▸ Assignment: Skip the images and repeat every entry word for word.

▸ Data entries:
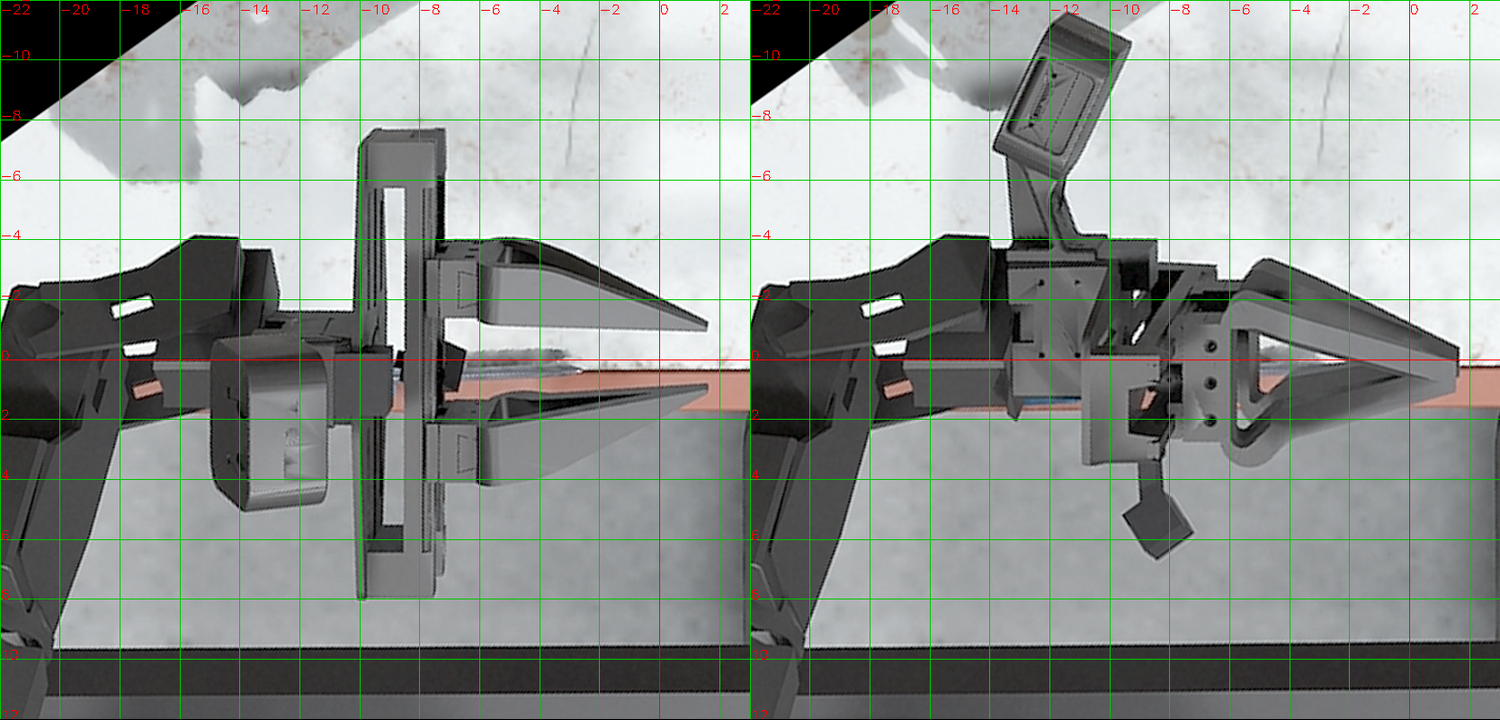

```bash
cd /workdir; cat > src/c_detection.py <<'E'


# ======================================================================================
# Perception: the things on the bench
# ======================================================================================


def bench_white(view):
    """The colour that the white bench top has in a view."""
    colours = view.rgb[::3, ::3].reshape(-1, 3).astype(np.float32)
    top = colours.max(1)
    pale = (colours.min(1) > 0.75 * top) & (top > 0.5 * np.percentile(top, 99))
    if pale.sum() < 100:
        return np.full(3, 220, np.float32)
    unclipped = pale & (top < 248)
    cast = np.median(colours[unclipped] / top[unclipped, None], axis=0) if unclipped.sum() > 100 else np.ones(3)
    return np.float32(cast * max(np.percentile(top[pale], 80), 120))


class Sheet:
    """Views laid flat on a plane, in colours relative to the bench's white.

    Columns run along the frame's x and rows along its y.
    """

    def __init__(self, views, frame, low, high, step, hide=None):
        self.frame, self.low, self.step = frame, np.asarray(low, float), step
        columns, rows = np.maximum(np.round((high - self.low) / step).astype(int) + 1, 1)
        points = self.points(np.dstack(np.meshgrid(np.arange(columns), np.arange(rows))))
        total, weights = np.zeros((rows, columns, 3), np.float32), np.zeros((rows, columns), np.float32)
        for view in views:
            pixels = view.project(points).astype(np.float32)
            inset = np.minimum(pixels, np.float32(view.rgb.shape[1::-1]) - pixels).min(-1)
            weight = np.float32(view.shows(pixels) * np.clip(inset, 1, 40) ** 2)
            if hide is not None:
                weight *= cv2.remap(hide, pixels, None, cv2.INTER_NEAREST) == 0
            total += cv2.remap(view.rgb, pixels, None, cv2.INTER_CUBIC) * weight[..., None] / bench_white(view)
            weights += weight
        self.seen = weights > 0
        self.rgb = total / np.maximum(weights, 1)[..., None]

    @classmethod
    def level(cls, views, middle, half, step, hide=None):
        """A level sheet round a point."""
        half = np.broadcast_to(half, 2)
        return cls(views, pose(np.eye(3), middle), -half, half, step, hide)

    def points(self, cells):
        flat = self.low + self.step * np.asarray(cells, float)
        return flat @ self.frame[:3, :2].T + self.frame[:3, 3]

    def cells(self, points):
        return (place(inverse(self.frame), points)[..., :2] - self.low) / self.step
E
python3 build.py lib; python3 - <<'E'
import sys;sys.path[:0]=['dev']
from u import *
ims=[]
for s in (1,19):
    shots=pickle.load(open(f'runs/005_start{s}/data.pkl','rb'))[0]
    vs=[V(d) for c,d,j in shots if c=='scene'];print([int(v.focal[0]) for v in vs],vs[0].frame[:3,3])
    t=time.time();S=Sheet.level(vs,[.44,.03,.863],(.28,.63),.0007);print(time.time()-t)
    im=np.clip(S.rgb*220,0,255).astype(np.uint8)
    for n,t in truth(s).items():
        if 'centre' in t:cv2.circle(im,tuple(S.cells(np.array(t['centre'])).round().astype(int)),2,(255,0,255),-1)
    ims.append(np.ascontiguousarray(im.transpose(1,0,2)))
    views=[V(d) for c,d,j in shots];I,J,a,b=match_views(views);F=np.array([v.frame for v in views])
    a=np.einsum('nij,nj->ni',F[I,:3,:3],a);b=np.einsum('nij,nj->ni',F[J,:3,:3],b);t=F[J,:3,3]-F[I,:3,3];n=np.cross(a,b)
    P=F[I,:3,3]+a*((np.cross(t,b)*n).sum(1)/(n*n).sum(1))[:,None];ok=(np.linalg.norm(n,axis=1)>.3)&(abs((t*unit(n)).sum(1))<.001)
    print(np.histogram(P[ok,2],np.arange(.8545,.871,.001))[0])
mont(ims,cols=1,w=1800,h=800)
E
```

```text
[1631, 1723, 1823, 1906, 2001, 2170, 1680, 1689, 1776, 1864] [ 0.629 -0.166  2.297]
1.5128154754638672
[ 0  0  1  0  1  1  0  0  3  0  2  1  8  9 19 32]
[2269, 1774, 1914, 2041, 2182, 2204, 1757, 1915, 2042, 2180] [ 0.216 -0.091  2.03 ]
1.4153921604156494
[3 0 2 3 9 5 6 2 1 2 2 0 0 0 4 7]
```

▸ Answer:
```bash
cd /workdir; cat > src/c_detection.py <<'E'


# ======================================================================================
# Perception: the things on the bench
# ======================================================================================


def bench_white(view):
    """The colour that the white bench top has in a view."""
    colours = view.rgb[::3, ::3].reshape(-1, 3).astype(np.float32)
    top = colours.max(1)
    pale = (colours.min(1) > 0.75 * top) & (top > 0.5 * np.percentile(top, 99))
    if pale.sum() < 100:
        return np.full(3, 220, np.float32)
    unclipped = pale & (top < 248)
    cast = np.median(colours[unclipped] / top[unclipped, None], axis=0) if unclipped.sum() > 100 else np.ones(3)
    return np.float32(cast * max(np.percentile(top[pale], 80), 120))


class Sheet:
    """Views laid flat on a plane, in colours relative to the bench's white.

    Columns run along the frame's x and rows along its y.
    """

    def __init__(self, views, frame, low, high, step, hide=None):
        self.frame, self.low, self.step = frame, np.asarray(low, float), step
        columns, rows = np.maximum(np.round((high - self.low) / step).astype(int) + 1, 1)
        points = self.points(np.dstack(np.meshgrid(np.arange(columns), np.arange(rows))))
        total, weights = np.zeros((rows, columns, 3), np.float32), np.zeros((rows, columns), np.float32)
        for view in views:
            pixels = view.project(points).astype(np.float32)
            inset = np.minimum(pixels, np.float32(view.rgb.shape[1::-1]) - pixels).min(-1)
            weight = np.float32(view.shows(pixels) * np.clip(inset, 1, 40) ** 2)
            if hide is not None:
                weight *= cv2.remap(hide, pixels, None, cv2.INTER_NEAREST) == 0
            total += cv2.remap(view.rgb, pixels, None, cv2.INTER_CUBIC) * weight[..., None] / bench_white(view)
            weights += weight
        self.seen = weights > 0
        self.rgb = total / np.maximum(weights, 1)[..., None]

    @classmethod
    def level(cls, views, middle, half, step, hide=None):
        """A level sheet round a point."""
        half = np.broadcast_to(half, 2)
        return cls(views, pose(np.eye(3), middle), -half, half, step, hide)

    def points(self, cells):
        flat = self.low + self.step * np.asarray(cells, float)
        return flat @ self.frame[:3, :2].T + self.frame[:3, 3]

    def cells(self, points):
        return (place(inverse(self.frame), points)[..., :2] - self.low) / self.step
E
python3 build.py lib; python3 - <<'E'
import sys;sys.path[:0]=['dev']
from u import *
ims=[]
for s in (1,19):
    shots=pickle.load(open(f'runs/005_start{s}/data.pkl','rb'))[0]
    vs=[V(d) for c,d,j in shots if c=='scene'];print([int(v.focal[0]) for v in vs],vs[0].frame[:3,3])
    t=time.time();S=Sheet.level(vs,[.44,.03,.863],(.28,.63),.0007);print(time.time()-t)
    im=np.clip(S.rgb*220,0,255).astype(np.uint8)
    for n,t in truth(s).items():
        if 'centre' in t:cv2.circle(im,tuple(S.cells(np.array(t['centre'])).round().astype(int)),2,(255,0,255),-1)
    ims.append(np.ascontiguousarray(im.transpose(1,0,2)))
    views=[V(d) for c,d,j in shots];I,J,a,b=match_views(views);F=np.array([v.frame for v in views])
    a=np.einsum('nij,nj->ni',F[I,:3,:3],a);b=np.einsum('nij,nj->ni',F[J,:3,:3],b);t=F[J,:3,3]-F[I,:3,3];n=np.cross(a,b)
    P=F[I,:3,3]+a*((np.cross(t,b)*n).sum(1)/(n*n).sum(1))[:,None];ok=(np.linalg.norm(n,axis=1)>.3)&(abs((t*unit(n)).sum(1))<.001)
    print(np.histogram(P[ok,2],np.arange(.8545,.871,.001))[0])
mont(ims,cols=1,w=1800,h=800)
E
```

```text
[1631, 1723, 1823, 1906, 2001, 2170, 1680, 1689, 1776, 1864] [ 0.629 -0.166  2.297]
1.5128154754638672
[ 0  0  1  0  1  1  0  0  3  0  2  1  8  9 19 32]
[2269, 1774, 1914, 2041, 2182, 2204, 1757, 1915, 2042, 2180] [ 0.216 -0.091  2.03 ]
1.4153921604156494
[3 0 2 3 9 5 6 2 1 2 2 0 0 0 4 7]
```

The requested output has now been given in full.